By Rachel Garvey
Okay, let’s get one thing straight; remember the days when your alarm goes off and you’re lying there in bed thinking, “Oh great, another day another dollar, suppose I had better get up for work”? We had wished we could stay in bed all day and stay safe under the duvet from our stressed employers and the chaos of the outside world. However, there is a vast majority of people out there who have been impacted by the coronavirus; impacted in a way where they are now unemployed temporarily. But, for some, the period of unemployment will be longer for others. A staggering figure of 140,000 people have fallen victim to the COVID-19’s effect on workplaces, with many being able to now apply for job seekers’ allowance, but for some, they are able to work from home and for others, working from home isn’t possible, even when they wish it was. We have taken the whole process of going to work for granted and now we wish that we had a job to go to, even if it’s a job that we don’t particularly like, because, at the same time it pays the bills and puts some food on the table.

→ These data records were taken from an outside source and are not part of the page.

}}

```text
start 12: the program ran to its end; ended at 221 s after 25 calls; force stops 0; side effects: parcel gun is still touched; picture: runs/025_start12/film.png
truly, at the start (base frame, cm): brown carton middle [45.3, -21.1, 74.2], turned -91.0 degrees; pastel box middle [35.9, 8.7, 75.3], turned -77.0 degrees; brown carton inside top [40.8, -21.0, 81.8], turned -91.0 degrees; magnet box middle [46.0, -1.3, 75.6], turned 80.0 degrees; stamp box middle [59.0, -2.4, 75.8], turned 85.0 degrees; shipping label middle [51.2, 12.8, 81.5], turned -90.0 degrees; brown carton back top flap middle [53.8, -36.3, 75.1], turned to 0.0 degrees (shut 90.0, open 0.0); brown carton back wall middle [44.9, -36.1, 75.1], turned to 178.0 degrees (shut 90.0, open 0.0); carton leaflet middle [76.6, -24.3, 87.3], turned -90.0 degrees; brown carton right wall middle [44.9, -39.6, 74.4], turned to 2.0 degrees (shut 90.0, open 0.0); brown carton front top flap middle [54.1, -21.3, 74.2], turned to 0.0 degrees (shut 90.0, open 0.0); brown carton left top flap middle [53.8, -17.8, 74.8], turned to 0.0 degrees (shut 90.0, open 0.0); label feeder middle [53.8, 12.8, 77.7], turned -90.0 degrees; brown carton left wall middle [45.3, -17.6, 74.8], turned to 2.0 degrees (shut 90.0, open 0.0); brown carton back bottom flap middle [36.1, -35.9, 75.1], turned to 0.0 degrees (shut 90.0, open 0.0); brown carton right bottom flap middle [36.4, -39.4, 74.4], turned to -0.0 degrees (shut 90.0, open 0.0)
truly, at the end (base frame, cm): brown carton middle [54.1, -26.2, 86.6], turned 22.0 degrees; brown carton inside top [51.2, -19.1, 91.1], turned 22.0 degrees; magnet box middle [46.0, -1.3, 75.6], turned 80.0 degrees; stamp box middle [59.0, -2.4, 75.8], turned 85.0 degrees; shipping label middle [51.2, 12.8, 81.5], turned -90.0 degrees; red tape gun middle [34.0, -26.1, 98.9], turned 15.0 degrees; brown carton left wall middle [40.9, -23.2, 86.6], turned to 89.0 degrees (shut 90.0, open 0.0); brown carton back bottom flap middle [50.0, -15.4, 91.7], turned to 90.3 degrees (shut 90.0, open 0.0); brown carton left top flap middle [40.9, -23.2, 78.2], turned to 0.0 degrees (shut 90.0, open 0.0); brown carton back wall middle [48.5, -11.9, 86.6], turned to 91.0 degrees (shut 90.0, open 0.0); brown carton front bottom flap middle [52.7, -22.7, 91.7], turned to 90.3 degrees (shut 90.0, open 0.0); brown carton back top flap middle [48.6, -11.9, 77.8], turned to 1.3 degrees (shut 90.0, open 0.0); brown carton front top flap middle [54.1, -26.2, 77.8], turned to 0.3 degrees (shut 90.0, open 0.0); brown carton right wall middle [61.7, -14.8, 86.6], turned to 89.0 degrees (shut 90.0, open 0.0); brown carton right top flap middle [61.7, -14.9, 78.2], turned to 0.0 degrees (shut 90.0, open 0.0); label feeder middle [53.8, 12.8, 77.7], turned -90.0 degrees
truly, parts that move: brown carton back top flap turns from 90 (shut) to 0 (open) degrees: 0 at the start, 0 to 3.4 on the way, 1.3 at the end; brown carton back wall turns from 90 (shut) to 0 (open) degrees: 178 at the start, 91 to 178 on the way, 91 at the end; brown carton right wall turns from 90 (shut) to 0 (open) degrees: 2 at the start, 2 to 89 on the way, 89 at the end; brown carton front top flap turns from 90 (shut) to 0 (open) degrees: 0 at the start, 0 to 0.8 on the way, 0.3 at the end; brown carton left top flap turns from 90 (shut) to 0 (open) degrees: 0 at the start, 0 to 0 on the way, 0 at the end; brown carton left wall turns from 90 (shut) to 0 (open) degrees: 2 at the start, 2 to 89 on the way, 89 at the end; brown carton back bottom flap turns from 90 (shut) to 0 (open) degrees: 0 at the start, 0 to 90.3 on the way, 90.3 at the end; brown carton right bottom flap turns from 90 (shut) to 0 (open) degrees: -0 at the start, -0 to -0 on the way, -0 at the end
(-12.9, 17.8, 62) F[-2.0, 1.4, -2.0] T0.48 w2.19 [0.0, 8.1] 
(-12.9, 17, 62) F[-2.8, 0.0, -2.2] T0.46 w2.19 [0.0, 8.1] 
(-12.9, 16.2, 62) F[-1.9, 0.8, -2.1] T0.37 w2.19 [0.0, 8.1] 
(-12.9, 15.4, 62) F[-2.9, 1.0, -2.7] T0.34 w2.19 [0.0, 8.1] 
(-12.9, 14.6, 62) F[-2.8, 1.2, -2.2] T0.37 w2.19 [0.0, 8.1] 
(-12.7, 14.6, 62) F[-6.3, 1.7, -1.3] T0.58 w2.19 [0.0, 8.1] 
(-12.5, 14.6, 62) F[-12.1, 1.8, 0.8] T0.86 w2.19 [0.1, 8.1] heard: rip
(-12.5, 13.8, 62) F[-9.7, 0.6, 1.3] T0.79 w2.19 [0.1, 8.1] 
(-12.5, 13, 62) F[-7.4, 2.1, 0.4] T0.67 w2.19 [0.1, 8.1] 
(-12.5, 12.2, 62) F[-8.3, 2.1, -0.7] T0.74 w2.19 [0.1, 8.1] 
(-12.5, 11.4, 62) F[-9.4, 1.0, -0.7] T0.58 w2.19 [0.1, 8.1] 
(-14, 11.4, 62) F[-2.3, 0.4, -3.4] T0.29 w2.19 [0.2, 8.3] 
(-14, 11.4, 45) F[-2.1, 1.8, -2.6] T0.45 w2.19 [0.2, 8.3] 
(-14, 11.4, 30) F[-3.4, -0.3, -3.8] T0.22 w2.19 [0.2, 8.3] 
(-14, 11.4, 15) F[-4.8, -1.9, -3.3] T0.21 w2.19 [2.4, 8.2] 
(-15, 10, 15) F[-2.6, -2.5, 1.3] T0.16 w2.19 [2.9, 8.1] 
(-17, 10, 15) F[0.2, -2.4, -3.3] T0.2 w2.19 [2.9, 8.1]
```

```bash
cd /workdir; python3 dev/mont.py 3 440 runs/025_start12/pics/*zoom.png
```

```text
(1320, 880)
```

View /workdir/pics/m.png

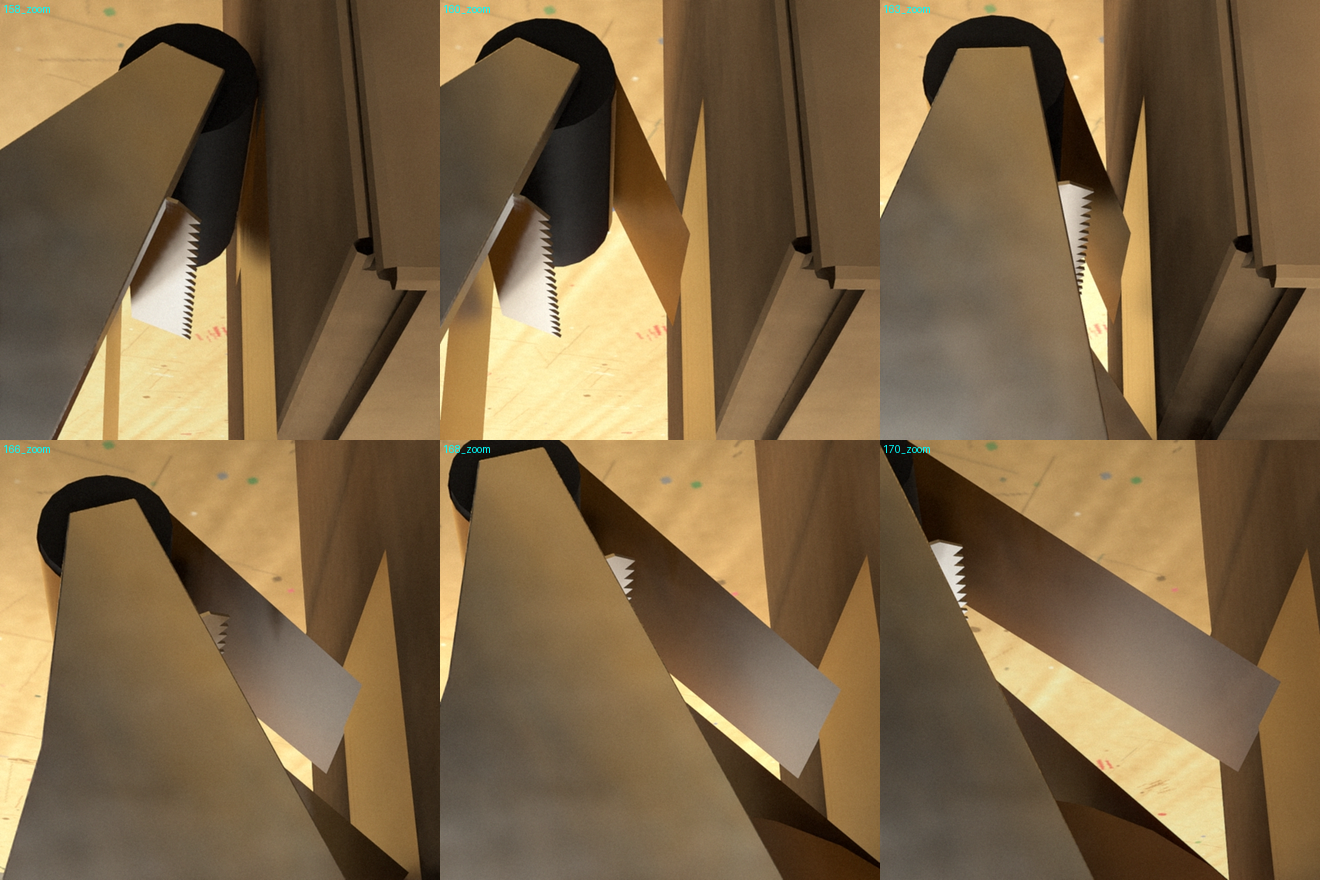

As a retail worker in a major supermarket, Tesco, my job has also been affected by having my hours cut. It is something I have no control over, but with a pandemic like this, everything seems to be out of our control until we pull together and gain the reigns back. The pubs, clubs, restaurants and cafés, and clothes retailers have all been closed down due to the announcement of Ireland’s lockdown to contain the virus before the situation becomes as bad as Italy. But, for retail workers in food chains, their workload becomes even heavier than normal. I’m grateful I still have my job, don’t get me wrong on that, but that doesn’t mean that it makes every morning getting out of bed easier.
Customers have been panic buying for the past few weeks, therefore creating these lonely looking empty shelves and it has created huge stress for workers. I was uprooted from my 3pm-10pm shift to a 10pm-7am shift where myself and three of my crew members worked around the clock to keep the shelves packed for the next load of customers to come in. I may not have lost my job, which is a massive overweight on 140,000 people’s shoulders, but for those of us who still work, we carry a burden of our own. Retail workers in the supermarkets, the army, the doctors and nurses are all sterling examples of people who are constantly working around the clock to make sure everyone is safe in the midst of this pandemic. Everyone has a specific role to play and now is not the time for anyone to forget their lines in this major scene. We must all have each other’s backs; we are merely like a body, each of us being an arm or a leg, a heart or a backbone.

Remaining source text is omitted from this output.